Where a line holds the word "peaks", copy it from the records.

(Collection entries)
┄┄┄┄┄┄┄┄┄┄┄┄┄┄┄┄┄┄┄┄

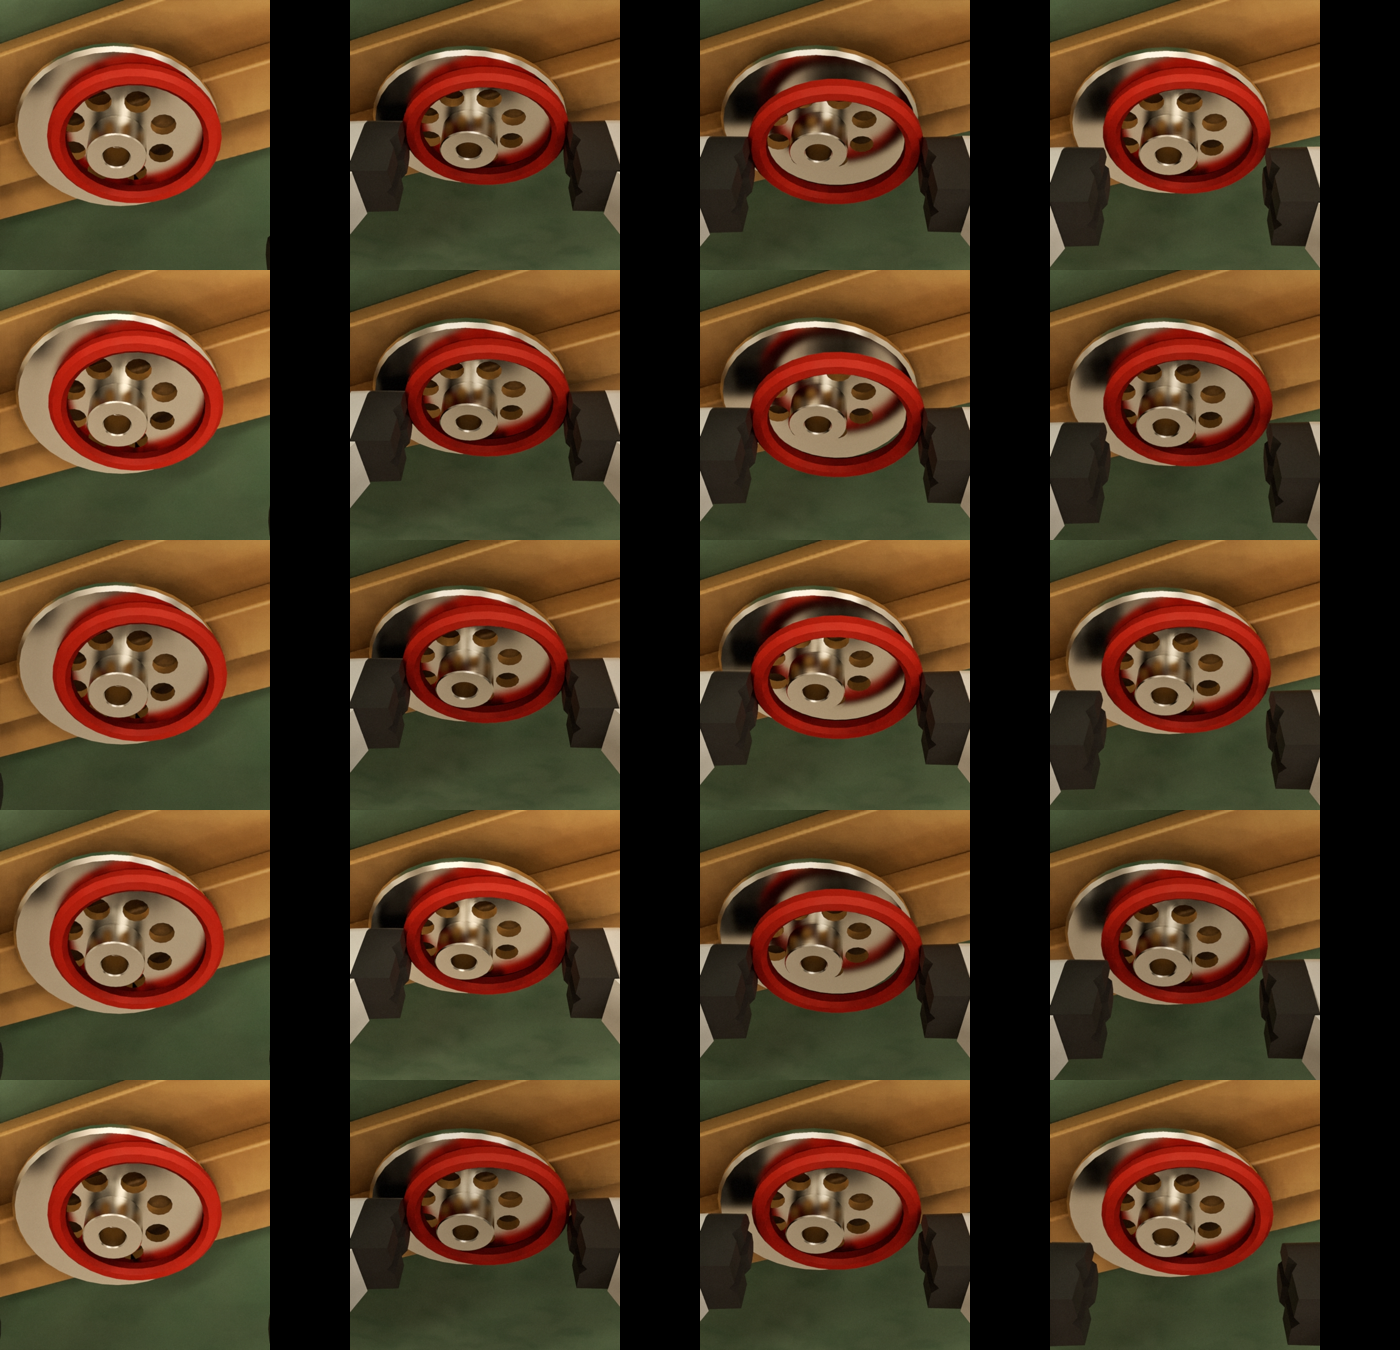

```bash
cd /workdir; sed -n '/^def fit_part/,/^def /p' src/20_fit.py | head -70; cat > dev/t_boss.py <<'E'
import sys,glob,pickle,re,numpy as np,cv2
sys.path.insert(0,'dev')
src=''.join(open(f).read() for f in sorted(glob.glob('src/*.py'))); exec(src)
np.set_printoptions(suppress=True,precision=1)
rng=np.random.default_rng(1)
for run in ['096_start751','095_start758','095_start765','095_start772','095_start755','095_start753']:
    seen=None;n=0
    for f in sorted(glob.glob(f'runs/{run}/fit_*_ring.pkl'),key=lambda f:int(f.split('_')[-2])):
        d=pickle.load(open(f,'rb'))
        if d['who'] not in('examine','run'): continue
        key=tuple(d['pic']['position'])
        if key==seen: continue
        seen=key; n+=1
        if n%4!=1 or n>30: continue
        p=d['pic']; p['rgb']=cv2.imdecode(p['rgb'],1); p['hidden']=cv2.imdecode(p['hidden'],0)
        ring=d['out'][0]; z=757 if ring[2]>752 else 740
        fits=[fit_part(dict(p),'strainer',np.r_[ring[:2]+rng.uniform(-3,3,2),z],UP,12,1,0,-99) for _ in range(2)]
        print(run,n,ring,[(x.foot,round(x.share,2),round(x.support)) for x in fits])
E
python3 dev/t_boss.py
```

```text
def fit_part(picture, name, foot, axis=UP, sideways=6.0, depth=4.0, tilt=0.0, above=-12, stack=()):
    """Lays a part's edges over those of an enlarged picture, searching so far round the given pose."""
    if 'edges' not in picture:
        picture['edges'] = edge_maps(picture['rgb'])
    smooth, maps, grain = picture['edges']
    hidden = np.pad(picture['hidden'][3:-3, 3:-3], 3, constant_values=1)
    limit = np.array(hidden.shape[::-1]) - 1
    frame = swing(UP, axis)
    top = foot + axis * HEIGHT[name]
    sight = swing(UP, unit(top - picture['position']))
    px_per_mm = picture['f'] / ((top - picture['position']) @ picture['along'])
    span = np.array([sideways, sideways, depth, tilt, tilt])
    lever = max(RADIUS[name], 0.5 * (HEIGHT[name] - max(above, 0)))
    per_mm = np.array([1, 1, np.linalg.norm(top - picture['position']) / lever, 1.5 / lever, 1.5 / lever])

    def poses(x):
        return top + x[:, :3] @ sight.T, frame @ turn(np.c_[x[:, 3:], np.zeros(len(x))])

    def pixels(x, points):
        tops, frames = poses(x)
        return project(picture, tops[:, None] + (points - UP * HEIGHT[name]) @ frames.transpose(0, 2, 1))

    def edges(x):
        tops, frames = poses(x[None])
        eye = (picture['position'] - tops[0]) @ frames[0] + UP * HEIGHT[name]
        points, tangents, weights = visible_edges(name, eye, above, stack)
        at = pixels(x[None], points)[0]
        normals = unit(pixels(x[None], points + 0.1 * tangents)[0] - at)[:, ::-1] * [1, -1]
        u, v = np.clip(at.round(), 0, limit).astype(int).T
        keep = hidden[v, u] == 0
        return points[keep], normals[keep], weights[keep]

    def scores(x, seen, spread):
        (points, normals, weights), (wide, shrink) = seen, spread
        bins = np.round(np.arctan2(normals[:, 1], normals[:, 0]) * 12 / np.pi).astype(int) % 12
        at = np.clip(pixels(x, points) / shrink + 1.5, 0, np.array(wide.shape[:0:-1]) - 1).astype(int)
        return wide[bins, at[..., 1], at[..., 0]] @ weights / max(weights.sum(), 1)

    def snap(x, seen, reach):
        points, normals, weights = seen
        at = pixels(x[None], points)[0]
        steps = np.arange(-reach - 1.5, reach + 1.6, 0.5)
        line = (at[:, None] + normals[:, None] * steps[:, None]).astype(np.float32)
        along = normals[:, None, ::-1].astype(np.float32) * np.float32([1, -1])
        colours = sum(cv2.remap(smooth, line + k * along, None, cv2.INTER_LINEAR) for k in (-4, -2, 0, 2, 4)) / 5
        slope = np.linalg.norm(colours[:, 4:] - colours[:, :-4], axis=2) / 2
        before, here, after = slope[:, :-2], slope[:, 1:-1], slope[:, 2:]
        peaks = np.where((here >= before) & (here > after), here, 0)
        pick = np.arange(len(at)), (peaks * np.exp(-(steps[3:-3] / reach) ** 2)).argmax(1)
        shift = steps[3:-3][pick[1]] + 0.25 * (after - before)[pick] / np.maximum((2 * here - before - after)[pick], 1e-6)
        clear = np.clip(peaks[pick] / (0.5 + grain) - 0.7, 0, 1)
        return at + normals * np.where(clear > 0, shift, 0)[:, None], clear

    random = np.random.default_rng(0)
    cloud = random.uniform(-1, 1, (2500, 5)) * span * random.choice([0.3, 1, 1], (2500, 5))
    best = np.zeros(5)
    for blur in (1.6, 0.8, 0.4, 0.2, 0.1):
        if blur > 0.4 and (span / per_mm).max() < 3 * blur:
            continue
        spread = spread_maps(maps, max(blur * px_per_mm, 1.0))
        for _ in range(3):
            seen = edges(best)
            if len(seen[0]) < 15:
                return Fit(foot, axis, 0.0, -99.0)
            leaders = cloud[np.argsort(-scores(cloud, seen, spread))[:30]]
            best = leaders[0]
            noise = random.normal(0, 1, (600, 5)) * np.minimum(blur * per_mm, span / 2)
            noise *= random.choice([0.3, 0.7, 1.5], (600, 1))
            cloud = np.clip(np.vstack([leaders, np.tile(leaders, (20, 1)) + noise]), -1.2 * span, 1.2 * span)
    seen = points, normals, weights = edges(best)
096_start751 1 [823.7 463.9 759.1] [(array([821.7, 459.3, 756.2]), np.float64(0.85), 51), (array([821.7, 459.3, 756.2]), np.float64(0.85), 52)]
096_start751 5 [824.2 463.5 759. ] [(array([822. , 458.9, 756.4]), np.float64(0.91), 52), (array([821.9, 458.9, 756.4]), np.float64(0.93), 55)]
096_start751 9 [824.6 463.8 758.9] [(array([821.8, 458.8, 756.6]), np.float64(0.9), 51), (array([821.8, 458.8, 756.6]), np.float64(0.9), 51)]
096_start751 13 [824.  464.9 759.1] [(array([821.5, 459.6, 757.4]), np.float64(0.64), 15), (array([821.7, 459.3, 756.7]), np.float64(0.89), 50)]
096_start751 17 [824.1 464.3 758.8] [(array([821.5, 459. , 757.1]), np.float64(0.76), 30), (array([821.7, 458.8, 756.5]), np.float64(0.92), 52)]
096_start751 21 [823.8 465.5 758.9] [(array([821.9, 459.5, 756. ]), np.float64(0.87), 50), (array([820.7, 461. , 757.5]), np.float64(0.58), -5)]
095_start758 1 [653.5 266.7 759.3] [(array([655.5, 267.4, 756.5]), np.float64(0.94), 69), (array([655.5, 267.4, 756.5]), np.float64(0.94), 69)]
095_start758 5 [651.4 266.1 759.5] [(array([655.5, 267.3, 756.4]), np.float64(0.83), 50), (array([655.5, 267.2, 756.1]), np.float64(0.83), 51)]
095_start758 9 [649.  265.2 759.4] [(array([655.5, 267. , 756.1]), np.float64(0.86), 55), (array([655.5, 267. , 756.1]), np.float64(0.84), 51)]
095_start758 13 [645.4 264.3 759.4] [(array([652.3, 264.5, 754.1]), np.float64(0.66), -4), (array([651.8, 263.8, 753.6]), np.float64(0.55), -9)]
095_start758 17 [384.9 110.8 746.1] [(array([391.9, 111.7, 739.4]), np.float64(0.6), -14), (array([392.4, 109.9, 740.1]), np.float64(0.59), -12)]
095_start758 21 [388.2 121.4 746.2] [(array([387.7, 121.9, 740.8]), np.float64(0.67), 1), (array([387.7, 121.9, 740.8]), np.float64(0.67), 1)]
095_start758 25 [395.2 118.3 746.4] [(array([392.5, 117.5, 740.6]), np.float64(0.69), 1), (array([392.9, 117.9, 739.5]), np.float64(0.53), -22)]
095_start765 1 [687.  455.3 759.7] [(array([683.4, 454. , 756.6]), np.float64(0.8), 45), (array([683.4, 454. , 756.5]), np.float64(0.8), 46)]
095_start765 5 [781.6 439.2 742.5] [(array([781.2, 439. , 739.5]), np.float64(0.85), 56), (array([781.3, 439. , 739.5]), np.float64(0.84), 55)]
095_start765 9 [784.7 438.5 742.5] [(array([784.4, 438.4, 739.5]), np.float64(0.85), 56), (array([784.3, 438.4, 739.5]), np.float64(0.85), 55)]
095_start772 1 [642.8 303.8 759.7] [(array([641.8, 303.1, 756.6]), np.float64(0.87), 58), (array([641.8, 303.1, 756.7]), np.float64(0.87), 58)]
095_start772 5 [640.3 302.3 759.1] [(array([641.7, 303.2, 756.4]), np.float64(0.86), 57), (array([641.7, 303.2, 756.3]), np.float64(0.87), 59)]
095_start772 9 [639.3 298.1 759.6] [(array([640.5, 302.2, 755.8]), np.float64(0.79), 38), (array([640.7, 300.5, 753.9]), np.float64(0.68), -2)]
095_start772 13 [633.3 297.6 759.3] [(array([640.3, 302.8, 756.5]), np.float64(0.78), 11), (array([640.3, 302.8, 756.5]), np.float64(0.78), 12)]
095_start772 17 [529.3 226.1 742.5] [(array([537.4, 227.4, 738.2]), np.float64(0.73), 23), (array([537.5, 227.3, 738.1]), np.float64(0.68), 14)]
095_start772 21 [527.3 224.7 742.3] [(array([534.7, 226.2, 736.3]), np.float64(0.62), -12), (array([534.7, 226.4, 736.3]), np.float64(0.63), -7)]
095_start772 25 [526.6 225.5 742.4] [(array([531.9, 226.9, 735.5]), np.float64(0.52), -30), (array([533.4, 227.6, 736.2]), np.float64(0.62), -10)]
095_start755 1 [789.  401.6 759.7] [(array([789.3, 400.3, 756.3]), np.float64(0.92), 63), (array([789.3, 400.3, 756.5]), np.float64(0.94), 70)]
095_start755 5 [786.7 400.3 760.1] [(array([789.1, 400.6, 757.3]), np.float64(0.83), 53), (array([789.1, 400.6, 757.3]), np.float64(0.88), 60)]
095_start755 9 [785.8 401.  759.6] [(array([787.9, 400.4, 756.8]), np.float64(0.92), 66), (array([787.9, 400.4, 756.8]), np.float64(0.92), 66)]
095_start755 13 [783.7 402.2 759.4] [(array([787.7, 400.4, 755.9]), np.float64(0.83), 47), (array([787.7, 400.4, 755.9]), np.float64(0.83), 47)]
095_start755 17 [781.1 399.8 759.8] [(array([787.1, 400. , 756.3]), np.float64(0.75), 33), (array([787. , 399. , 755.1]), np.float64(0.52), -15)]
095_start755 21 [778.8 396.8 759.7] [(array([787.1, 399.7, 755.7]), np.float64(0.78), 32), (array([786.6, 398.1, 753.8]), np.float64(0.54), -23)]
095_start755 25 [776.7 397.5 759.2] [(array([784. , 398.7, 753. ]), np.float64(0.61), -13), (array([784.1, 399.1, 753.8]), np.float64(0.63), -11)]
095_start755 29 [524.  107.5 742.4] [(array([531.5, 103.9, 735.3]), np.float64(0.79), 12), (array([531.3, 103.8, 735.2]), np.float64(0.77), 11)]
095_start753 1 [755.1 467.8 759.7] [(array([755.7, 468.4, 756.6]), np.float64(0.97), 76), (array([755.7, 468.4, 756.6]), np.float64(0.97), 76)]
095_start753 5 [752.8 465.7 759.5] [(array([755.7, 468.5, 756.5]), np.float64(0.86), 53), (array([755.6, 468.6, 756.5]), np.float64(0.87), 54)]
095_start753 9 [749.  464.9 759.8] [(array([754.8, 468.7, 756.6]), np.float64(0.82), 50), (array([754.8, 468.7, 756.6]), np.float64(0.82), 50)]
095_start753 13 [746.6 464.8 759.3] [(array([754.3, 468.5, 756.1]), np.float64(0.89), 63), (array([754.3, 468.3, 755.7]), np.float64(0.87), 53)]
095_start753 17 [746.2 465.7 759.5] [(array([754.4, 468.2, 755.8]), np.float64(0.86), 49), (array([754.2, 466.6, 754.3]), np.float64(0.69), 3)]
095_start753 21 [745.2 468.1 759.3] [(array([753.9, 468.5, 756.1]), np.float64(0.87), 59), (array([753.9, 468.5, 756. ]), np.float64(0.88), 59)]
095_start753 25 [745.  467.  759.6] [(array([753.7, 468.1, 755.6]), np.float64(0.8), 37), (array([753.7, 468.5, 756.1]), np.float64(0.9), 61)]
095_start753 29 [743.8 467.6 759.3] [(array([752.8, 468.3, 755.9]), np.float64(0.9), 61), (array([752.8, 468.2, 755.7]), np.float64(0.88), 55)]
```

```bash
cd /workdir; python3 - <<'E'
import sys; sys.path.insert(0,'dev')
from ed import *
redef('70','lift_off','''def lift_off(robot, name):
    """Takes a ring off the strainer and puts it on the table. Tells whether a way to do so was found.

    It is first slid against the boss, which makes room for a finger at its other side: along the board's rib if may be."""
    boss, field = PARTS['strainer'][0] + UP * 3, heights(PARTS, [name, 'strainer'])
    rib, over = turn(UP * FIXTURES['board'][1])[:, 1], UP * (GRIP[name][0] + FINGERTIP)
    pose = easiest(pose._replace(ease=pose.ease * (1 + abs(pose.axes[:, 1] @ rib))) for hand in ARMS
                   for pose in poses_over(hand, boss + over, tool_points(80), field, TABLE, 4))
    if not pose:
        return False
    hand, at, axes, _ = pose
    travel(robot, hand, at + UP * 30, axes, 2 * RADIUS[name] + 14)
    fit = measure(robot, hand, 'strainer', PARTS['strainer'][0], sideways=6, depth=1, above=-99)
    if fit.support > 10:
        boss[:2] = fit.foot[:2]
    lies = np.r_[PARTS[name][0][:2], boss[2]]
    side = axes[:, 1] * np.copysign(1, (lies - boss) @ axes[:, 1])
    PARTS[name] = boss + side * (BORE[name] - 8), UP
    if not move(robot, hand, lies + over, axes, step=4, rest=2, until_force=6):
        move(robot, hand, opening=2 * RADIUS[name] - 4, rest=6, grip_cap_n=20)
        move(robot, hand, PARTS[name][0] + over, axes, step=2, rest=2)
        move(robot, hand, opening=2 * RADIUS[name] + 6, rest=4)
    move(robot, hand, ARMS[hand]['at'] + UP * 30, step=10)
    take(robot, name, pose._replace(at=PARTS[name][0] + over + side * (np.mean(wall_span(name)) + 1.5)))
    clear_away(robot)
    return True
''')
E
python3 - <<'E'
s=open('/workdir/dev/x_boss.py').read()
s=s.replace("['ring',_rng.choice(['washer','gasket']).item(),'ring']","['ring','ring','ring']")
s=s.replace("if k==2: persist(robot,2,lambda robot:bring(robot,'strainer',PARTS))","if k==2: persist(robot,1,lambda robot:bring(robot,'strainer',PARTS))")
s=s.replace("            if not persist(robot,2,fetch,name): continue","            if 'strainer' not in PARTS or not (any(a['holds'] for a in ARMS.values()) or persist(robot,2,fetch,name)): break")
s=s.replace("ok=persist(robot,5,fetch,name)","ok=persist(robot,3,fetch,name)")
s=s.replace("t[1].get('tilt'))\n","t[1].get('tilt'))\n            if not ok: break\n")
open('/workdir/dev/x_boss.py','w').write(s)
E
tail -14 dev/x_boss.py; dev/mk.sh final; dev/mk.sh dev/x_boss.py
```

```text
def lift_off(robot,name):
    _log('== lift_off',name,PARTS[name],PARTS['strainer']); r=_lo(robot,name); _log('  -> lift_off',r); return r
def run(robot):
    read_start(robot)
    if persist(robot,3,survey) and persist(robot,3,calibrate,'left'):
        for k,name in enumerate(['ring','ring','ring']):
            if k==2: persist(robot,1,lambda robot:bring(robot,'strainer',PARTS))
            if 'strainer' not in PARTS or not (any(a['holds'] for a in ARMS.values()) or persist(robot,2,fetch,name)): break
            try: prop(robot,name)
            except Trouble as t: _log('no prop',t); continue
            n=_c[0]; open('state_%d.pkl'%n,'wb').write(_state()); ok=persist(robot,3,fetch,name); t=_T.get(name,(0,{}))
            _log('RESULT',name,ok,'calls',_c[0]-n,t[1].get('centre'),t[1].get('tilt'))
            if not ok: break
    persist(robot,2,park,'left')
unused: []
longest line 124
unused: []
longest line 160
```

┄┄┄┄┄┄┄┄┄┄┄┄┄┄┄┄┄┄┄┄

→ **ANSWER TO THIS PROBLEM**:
        peaks = np.where((here >= before) & (here > after), here, 0)
        pick = np.arange(len(at)), (peaks * np.exp(-(steps[3:-3] / reach) ** 2)).argmax(1)
        clear = np.clip(peaks[pick] / (0.5 + grain) - 0.7, 0, 1)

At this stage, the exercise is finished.